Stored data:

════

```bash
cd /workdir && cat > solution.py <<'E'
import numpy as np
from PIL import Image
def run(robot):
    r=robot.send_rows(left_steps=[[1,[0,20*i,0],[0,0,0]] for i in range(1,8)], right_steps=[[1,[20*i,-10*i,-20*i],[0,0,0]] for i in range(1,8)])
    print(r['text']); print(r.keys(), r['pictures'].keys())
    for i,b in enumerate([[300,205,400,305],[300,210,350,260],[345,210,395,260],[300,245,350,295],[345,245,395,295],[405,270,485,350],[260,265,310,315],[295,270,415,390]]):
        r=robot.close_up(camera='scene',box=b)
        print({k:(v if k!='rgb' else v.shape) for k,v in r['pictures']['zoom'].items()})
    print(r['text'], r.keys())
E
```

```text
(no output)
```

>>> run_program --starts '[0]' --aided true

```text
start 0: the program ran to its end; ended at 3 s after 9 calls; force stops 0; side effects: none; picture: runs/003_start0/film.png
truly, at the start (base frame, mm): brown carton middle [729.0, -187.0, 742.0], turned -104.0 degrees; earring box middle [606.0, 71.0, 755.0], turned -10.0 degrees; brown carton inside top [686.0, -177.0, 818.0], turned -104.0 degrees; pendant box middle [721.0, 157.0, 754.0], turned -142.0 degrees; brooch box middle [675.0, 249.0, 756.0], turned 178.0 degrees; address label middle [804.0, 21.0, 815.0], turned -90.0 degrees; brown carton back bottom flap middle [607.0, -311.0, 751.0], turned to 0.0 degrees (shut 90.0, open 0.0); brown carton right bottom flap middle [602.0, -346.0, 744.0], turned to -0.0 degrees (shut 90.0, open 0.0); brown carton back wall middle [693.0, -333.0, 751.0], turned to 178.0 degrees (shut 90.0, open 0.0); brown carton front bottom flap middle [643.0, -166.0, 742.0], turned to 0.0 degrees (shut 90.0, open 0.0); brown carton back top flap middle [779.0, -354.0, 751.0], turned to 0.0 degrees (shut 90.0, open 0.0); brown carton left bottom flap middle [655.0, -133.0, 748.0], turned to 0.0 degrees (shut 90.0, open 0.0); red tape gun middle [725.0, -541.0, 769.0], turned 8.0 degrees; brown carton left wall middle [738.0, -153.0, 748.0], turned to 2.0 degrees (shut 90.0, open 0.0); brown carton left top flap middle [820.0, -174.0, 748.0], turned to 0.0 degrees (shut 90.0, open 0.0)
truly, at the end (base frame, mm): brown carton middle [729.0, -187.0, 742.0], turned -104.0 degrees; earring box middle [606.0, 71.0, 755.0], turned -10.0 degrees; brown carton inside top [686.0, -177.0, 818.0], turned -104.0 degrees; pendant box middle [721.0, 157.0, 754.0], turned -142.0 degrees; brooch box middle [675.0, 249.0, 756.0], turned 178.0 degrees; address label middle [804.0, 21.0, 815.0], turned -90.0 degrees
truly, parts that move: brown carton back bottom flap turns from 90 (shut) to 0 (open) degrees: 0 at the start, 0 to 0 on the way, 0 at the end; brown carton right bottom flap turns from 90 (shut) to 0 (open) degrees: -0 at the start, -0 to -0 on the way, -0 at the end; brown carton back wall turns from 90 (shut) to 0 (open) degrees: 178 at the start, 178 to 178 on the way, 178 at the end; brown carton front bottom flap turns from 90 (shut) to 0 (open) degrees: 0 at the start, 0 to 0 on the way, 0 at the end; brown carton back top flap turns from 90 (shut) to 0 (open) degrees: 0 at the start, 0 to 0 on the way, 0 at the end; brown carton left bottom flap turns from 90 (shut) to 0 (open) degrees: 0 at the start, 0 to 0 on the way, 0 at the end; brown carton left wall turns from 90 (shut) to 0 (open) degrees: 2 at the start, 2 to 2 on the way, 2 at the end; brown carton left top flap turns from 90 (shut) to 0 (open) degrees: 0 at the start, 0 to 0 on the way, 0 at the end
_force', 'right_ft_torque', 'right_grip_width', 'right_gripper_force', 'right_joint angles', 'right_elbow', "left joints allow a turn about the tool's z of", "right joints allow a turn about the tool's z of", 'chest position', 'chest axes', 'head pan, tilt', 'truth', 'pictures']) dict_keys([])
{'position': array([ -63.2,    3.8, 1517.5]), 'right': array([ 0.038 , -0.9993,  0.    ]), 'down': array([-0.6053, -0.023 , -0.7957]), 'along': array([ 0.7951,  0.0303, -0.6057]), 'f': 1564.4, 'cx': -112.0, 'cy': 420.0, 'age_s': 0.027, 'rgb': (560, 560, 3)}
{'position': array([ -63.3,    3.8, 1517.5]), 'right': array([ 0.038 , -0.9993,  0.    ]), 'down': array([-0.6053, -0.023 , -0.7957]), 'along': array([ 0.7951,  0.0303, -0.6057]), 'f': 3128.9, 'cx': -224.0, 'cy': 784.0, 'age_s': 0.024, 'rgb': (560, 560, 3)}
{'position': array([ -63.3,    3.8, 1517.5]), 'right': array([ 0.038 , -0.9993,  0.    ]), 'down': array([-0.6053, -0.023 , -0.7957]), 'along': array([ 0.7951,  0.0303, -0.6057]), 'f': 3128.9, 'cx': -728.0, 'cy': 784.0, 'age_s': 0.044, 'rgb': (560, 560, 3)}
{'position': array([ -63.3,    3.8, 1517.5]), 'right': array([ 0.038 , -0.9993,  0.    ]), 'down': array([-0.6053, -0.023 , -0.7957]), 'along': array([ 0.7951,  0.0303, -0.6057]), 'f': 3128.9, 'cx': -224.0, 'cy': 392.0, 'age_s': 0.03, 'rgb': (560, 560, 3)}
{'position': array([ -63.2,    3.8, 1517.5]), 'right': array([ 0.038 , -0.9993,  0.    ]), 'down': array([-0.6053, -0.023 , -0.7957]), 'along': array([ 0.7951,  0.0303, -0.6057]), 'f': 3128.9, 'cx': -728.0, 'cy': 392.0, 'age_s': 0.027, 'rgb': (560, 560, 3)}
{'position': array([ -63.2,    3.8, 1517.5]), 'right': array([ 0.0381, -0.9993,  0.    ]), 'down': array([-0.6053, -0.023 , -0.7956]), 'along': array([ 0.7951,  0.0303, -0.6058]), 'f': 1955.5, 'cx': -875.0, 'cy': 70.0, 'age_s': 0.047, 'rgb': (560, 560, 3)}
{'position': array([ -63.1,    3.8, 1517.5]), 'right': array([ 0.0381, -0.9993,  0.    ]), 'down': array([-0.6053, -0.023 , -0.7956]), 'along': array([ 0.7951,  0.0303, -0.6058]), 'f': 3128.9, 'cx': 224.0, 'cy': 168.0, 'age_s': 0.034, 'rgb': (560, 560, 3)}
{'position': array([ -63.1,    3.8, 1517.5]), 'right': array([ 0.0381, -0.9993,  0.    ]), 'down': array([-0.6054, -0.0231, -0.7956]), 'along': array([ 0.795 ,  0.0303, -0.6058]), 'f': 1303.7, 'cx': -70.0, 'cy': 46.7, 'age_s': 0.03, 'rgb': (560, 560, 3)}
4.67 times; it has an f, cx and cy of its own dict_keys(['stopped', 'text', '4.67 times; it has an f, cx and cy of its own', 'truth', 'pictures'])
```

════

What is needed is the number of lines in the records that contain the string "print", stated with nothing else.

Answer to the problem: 3